Jessie delicately picks up the plate and then lifts a bite of eggs to her full, soft pink lips. She grins around the fork, and I’m mesmerized as I allow myself to watch her with new eyes. I’ve always had a filter around Jessie, a yeah-she’s-cute-but-her-heart-is-cold-as-ice lens I viewed every encounter with her through. Now, I’m seeing her without it, and there’s vulnerability, and fear, and a painful childhood. There’s humor and strength, and playfulness. Now that I’ve taken off that filter, I’m not sure I’ll ever be able to put it back on. Jessie is starting to make sense to me, and she’s only becoming more beautiful as she comes into focus.
We both finish our breakfast in silence, practically staring at each other the entire time, and it’s oddly the most comfortable I’ve been in forever. She has to get closer to me to put her plate in the sink after she finishes her eggs. My back is leaning against the portion of counter just beside it, and I’m not going to move. Jessie comes forward slowly, one foot in front of the other like she can sense this thing humming between us and is scared to get too close. I watch her every step of the way, and she watches me. Without words to distract us, we’re each highly aware of the other.
The hairs on my arms stand on end when she sets her plate in the sink and her arm brushes against mine. She pauses beside me, both of us facing different directions, and slowly her eyes rise to mine. I hold my breath. What now? her gaze asks.
I shrug lightly and smile.
She smiles too, and it’s the prettiest thing I’ve ever seen. It’s light filtering into a desolate, damp cave. It’s the first taste of watermelon in summer. It’s a monarch butterfly landing on your finger.
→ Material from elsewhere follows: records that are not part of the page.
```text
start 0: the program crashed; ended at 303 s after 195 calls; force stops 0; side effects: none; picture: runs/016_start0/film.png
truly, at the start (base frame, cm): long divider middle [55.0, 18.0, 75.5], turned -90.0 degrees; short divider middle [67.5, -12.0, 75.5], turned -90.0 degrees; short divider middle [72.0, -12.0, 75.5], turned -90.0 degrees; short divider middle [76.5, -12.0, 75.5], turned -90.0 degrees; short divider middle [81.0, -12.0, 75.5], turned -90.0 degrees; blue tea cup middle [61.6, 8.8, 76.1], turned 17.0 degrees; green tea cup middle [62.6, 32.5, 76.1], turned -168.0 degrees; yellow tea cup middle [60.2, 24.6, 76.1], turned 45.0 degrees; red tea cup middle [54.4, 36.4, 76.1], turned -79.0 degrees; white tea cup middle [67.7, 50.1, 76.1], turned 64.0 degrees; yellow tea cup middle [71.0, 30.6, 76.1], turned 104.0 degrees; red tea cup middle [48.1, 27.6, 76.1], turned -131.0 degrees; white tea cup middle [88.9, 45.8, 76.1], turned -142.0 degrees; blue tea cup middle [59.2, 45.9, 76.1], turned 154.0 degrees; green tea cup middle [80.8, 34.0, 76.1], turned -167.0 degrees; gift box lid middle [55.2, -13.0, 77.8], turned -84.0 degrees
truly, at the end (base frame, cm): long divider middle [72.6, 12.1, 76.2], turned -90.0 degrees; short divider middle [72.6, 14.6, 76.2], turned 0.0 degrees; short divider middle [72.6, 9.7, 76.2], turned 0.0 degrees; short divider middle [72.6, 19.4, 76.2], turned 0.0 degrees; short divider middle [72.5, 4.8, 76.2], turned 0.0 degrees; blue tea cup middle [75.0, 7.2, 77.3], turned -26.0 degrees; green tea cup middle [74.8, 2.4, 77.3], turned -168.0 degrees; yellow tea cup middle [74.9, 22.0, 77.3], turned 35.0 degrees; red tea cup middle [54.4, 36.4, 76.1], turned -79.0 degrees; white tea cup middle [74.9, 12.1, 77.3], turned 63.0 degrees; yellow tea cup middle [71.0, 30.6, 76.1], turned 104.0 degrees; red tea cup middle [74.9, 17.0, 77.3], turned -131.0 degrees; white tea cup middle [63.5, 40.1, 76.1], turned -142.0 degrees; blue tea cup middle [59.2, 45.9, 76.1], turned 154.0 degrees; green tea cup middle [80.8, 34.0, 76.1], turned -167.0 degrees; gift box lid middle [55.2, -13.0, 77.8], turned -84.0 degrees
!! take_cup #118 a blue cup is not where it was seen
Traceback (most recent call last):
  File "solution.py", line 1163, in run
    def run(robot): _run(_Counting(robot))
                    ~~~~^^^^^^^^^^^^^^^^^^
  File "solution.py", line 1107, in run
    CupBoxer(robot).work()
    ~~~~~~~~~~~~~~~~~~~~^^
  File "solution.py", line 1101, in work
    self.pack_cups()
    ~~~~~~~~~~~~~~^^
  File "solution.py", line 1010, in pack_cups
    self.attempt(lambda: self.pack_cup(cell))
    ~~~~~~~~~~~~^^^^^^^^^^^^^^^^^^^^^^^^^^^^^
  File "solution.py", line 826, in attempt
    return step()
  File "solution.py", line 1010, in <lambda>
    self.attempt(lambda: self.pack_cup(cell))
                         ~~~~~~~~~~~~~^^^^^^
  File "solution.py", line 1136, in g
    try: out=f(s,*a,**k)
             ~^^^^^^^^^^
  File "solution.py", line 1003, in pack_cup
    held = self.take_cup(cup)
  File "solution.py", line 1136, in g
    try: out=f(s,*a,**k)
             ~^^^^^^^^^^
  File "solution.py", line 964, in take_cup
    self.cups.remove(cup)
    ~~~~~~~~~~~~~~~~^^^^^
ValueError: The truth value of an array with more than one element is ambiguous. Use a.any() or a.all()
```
And just like those things, it’s fleeting.
I’m staring at her mouth when her smile fades. She backs up, nods briefly, grabs her keys off the counter, and leaves the house. All I can do is frown at the front door and spend the rest of the day obsessing over this silent interaction. I’ll replay it a hundred and two times in my head, trying to decipher if it meant something, but the truth is, it was probably nothing. Maybe I’ll wake up later and realize it was an odd dream. Either way, I know I won’t be able to look at Jessie the same after this.